ECLI:NL:RBDHA:2021:11603

Rechtbank Den Haag

Datum uitspraak
15 januari 2021
Publicatiedatum
25 oktober 2021
Zaaknummer
NL20.21577
Instantie
Rechtbank Den Haag
Type
Uitspraak
Rechtsgebied
Bestuursrecht; Vreemdelingenrecht
Procedures
  • Voorlopige voorziening
Rechters
Vindplaatsen
  • Rechtspraak.nl
AI samenvatting door LexboostAutomatisch gegenereerd

Afwijzing verzoek voorlopige voorziening in asielzaak

In deze zaak heeft de voorzieningenrechter van de Rechtbank Den Haag op 15 januari 2021 uitspraak gedaan in een verzoek om een voorlopige voorziening. Verzoeker, een man van Iraanse nationaliteit, had een aanvraag ingediend voor een verblijfsvergunning asiel voor bepaalde tijd. Deze aanvraag was door de Staatssecretaris van Justitie en Veiligheid op 16 december 2020 niet-ontvankelijk verklaard. Verzoeker heeft hiertegen beroep ingesteld en verzocht om een voorlopige voorziening.

De zitting vond plaats op 6 januari 2021, waarbij verzoeker niet persoonlijk aanwezig was, maar vertegenwoordigd werd door zijn gemachtigde via een Skypeverbinding. De Staatssecretaris was ook vertegenwoordigd door een gemachtigde. Tijdens de zitting werd de zaak NL20.21576 behandeld, die samenhing met het verzoek van verzoeker.

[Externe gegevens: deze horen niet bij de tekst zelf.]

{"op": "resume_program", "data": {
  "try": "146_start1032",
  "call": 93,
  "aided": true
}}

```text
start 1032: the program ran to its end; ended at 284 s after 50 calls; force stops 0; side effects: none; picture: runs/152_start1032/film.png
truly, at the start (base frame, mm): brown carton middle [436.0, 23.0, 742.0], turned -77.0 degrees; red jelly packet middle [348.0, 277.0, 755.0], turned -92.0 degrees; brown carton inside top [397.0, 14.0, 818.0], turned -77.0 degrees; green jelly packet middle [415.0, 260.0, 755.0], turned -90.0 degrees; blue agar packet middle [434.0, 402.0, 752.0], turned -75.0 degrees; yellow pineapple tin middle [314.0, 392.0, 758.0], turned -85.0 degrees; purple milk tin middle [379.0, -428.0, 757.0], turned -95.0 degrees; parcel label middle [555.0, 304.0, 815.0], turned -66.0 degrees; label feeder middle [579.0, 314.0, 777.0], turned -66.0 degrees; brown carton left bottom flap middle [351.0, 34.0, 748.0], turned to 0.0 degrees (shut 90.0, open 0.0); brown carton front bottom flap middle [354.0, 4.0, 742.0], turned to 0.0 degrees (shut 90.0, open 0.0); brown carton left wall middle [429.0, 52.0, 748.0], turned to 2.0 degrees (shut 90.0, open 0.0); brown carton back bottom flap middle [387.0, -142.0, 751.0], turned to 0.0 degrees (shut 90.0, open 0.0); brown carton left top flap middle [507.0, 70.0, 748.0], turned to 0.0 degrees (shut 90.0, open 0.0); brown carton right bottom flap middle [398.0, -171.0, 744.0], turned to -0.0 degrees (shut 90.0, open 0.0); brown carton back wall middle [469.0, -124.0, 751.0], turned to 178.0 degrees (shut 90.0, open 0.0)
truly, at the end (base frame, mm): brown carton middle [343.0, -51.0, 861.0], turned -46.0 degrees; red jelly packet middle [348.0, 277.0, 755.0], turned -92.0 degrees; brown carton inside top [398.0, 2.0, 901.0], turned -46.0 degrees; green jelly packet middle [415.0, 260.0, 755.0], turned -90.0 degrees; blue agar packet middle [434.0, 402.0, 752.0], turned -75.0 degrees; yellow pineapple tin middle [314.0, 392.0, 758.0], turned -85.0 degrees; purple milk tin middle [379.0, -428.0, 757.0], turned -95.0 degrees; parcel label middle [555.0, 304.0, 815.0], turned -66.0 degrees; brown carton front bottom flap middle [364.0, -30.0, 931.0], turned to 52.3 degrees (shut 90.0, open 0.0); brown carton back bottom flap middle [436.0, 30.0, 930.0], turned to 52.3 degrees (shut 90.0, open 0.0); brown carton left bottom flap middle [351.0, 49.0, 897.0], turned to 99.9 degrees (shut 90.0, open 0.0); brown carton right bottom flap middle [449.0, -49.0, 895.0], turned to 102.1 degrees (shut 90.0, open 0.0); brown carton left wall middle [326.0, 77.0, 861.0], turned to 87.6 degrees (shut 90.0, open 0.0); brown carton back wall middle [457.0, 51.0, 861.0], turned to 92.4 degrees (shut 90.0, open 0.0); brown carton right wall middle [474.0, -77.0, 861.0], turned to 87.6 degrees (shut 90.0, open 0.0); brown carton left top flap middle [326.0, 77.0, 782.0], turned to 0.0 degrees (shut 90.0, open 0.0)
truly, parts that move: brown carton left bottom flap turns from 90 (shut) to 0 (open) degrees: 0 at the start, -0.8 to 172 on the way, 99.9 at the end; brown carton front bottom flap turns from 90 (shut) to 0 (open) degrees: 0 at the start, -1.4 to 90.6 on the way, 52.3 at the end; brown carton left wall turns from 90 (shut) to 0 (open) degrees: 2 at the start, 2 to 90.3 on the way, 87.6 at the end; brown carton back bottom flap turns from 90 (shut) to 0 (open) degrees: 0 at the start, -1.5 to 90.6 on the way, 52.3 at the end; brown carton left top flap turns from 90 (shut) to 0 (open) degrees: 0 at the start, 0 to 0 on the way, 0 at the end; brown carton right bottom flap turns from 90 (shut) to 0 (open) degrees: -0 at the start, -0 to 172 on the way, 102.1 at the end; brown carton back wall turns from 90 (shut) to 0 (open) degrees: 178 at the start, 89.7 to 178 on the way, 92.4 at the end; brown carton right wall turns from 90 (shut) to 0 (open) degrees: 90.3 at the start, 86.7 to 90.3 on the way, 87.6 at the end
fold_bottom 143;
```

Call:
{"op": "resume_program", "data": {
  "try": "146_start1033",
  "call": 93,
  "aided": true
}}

De voorzieningenrechter heeft overwogen dat, gezien de uitspraak in de samenhangende zaak NL20.21576, een voorlopige voorziening niet meer nodig is. Daarom heeft de voorzieningenrechter het verzoek om voorlopige voorziening afgewezen. Tevens is er geen aanleiding voor een proceskostenveroordeling. De uitspraak is gedaan door mr. J.A. Schuman en is openbaar gemaakt op rechtspraak.nl.

Uitspraak

RECHTBANK DEN HAAG

Zittingsplaats Utrecht Bestuursrecht zaaknummer: NL20.21577
uitspraak van de voorzieningenrechter in de zaak tussen

[verzoeker] , verzoeker V-nummer: [V-nummer]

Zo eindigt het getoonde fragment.